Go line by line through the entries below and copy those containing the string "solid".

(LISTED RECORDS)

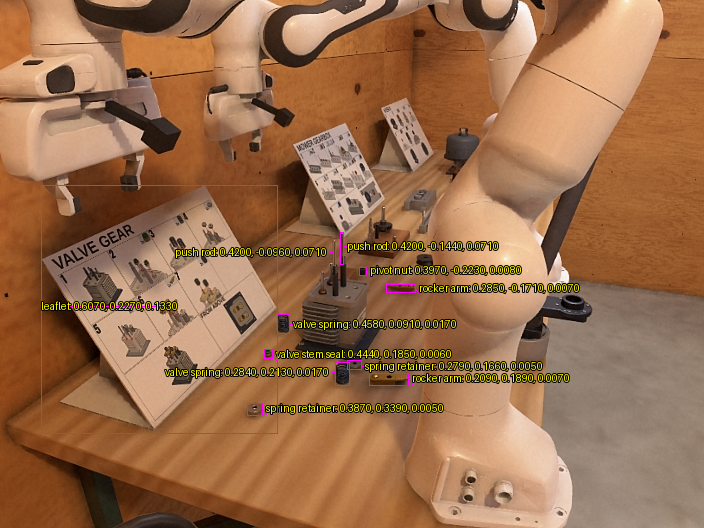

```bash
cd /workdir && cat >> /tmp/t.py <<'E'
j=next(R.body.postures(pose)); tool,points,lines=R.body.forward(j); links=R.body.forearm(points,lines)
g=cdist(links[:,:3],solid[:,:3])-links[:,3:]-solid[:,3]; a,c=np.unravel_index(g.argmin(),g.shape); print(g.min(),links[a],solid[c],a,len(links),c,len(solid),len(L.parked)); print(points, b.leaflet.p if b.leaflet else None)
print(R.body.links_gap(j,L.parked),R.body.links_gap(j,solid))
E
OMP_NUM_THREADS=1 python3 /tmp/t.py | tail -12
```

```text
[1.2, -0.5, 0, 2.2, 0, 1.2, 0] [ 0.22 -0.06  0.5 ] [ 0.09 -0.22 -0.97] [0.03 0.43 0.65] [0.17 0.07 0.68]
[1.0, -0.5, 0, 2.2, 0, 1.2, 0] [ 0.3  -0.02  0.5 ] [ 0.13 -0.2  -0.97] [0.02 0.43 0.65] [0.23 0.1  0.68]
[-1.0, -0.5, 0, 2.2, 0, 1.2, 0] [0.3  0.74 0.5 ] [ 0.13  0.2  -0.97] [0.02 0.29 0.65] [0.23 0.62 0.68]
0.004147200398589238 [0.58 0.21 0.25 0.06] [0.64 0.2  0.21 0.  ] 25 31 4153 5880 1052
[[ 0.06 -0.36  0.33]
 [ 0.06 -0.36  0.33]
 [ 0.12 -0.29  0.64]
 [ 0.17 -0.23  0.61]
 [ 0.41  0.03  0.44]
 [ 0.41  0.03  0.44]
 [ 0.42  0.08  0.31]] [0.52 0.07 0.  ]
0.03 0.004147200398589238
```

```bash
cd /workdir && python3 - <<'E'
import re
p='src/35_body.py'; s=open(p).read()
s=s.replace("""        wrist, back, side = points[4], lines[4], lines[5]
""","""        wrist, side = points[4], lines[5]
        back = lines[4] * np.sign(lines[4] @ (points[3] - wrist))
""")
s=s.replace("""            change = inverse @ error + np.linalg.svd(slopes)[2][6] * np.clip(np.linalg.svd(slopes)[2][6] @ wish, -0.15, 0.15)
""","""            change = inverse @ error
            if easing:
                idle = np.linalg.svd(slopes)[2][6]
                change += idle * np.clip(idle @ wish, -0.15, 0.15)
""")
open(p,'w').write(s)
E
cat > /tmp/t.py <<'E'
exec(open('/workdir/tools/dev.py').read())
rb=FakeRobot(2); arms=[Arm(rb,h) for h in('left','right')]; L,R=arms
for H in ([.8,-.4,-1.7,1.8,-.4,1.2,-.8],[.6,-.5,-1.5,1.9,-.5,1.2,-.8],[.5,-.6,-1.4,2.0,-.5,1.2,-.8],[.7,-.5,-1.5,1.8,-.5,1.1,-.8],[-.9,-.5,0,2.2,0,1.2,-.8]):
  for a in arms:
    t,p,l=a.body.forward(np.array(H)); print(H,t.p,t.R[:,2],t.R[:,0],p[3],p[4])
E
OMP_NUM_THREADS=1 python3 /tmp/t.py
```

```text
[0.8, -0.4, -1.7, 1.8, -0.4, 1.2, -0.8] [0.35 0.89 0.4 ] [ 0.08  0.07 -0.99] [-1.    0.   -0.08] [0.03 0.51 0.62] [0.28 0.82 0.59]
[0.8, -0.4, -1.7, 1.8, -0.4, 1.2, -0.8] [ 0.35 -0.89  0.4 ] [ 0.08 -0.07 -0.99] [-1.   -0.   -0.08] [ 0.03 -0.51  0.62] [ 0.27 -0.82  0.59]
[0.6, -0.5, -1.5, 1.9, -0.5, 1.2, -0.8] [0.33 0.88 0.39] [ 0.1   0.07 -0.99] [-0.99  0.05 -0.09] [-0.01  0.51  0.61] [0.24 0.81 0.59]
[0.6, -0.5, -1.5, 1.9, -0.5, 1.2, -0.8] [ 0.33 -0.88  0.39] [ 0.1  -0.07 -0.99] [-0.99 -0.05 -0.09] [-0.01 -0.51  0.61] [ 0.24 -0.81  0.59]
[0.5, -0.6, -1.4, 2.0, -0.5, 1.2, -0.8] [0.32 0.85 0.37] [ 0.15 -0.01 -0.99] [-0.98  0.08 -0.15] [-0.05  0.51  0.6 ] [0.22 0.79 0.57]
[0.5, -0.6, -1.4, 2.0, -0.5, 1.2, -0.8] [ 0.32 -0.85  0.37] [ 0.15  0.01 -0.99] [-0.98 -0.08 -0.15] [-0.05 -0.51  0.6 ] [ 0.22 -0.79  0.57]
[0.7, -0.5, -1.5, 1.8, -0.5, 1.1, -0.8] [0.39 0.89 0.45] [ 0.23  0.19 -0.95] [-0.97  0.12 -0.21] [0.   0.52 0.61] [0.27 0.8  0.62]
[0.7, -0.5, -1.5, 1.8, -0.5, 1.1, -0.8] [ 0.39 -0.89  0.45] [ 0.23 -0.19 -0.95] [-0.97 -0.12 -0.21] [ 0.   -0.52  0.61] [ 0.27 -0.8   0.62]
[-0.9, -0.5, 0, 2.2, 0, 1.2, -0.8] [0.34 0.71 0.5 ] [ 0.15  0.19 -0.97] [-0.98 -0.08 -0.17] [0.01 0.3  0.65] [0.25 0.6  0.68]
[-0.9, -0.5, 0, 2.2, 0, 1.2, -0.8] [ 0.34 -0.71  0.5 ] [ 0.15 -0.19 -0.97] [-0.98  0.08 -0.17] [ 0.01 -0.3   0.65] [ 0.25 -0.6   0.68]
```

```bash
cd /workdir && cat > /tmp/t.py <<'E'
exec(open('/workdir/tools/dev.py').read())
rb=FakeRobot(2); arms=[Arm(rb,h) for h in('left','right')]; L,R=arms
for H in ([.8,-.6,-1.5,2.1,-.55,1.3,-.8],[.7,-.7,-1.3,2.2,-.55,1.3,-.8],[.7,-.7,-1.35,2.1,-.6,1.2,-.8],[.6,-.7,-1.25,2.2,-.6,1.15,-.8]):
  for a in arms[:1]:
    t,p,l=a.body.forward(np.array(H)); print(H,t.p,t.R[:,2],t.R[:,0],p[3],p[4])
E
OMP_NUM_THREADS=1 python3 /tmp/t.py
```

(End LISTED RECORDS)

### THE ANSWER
g=cdist(links[:,:3],solid[:,:3])-links[:,3:]-solid[:,3]; a,c=np.unravel_index(g.argmin(),g.shape); print(g.min(),links[a],solid[c],a,len(links),c,len(solid),len(L.parked)); print(points, b.leaflet.p if b.leaflet else None)
print(R.body.links_gap(j,L.parked),R.body.links_gap(j,solid))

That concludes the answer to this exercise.